Image Source: Wikimedia Commons

BY NICHOLE CARTMELL

ANCHOR MEGAN MURPHY 

U.S. drone strikes killed as many as 15 in Pakistan, including a powerful Taliban commander. Here’s CNN.

“Pakistani intelligence officials are saying two major Taliban commanders were killed in U.S. drone strikes in Northern Pakistan. They say Maulvi Nazir was killed when a drone fired two missiles at his vehicle.”

According to The New York Times, Mr. Nazir and his loyalists regularly joined attacks on American forces across the border in Afghanistan. And unlike other Taliban factions his focus was on the war in Afghanistan, not inside Pakistan. Mr. Nazir was even believed to have signed a peace pact with the Pakistani military. The Washington Post explains...

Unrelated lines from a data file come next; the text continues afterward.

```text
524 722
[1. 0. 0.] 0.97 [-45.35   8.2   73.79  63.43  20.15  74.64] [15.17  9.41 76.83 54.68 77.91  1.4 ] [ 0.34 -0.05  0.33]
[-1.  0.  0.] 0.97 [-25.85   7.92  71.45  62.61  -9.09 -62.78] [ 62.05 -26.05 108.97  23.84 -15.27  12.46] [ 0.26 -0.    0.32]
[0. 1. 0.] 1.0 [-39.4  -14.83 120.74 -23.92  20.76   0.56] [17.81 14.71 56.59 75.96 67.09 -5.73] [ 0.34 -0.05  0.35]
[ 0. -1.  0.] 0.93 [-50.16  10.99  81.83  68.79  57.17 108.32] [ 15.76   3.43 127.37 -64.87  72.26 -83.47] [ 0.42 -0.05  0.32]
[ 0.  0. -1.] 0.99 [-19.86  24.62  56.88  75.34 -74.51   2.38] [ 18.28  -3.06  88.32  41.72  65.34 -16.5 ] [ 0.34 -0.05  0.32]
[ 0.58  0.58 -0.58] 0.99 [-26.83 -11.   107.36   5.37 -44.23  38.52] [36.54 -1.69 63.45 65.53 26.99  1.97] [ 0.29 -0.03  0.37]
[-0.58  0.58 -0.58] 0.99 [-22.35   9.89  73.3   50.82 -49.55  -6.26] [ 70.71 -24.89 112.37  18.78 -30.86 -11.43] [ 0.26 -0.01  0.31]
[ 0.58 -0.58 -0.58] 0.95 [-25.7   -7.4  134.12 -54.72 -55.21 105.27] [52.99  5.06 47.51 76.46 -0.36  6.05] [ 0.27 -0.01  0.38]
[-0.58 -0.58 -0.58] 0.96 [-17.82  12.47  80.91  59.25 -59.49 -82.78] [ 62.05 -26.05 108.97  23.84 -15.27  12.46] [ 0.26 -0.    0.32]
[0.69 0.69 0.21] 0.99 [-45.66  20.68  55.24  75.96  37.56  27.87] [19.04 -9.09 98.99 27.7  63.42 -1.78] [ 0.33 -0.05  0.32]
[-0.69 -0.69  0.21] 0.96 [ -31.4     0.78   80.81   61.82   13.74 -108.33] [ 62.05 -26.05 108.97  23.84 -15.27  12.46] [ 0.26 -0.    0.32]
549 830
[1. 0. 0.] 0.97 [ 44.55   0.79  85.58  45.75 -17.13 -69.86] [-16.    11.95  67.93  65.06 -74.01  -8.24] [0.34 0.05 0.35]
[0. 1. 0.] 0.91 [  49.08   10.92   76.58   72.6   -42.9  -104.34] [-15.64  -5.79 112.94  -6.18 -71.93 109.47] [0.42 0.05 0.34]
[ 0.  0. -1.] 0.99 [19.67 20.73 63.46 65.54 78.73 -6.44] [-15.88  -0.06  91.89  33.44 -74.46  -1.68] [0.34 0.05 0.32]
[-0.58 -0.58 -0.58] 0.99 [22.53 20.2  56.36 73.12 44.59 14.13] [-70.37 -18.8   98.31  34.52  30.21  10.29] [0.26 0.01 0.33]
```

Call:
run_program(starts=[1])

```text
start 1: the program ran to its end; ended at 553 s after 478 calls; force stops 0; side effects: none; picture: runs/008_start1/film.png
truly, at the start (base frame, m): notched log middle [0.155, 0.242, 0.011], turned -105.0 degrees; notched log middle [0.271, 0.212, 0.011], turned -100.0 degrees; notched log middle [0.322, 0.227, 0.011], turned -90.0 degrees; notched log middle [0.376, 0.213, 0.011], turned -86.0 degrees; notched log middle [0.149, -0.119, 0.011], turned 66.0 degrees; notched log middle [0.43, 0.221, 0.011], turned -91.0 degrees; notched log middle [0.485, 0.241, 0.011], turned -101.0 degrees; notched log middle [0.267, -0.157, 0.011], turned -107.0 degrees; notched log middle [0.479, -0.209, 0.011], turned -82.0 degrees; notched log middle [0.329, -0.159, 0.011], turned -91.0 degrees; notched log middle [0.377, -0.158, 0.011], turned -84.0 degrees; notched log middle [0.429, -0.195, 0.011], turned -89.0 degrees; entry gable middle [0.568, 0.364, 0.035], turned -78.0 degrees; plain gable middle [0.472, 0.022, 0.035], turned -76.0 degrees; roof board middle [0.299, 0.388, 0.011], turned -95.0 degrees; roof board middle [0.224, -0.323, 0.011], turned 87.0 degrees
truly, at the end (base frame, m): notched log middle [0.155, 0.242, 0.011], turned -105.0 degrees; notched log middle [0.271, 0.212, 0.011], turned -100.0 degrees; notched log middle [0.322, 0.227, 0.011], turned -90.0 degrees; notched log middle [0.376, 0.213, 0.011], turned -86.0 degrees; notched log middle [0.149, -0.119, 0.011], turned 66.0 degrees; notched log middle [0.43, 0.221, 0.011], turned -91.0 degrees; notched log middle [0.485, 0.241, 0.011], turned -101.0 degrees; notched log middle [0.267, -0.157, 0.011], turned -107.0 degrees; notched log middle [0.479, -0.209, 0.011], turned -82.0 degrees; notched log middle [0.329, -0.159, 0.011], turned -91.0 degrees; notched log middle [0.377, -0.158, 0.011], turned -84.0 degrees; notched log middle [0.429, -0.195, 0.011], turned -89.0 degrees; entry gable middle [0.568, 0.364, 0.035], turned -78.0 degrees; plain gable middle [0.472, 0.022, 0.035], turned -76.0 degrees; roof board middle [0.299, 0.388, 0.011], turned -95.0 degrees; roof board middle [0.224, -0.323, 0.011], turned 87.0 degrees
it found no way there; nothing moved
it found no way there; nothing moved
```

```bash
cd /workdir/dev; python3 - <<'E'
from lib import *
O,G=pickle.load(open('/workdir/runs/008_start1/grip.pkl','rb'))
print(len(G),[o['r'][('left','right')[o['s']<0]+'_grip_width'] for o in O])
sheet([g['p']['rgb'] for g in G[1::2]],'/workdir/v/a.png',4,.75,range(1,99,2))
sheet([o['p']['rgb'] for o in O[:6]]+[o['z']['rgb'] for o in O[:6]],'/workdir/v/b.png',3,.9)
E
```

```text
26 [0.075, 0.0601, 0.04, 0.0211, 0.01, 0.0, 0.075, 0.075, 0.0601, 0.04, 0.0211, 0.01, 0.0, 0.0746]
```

“Nazir opposed attacks on Pakistani army troops but supported attacks on U.S. and other Western troops in neighboring Afghanistan. His stance reflected serious differences with some other Taliban commanders, who believe that Pakistan, a close ally of the United States, must also be targeted.”

But for some his death might be a good thing. The author of "Pakistan Before and After Obama" tells The Wall Street Journal, Mr. Nazir was known to house militants that likely included members of al Qaeda. These members are said to have played a role in the attacks on Pakistani targets. He says...

"It was a double game he was playing. I don't think the Pakistanis would be annoyed" by his killing.

In the past, Pakistan has been complicit with drone attacks, even often offering intelligence. And while the death of Mr. Nazir is seen as a victory for the U.S., the BBC is predicting Pakistan will actually condemn the attacks this time. Not only was Mr. Nazir seen as pro-Pakistani in a way, but...

“...there is now a power vacuum in South Waziristan and there will be different factions within the Taliban and leaders within it who will now be trying to fight for position and that could create some instabilities.”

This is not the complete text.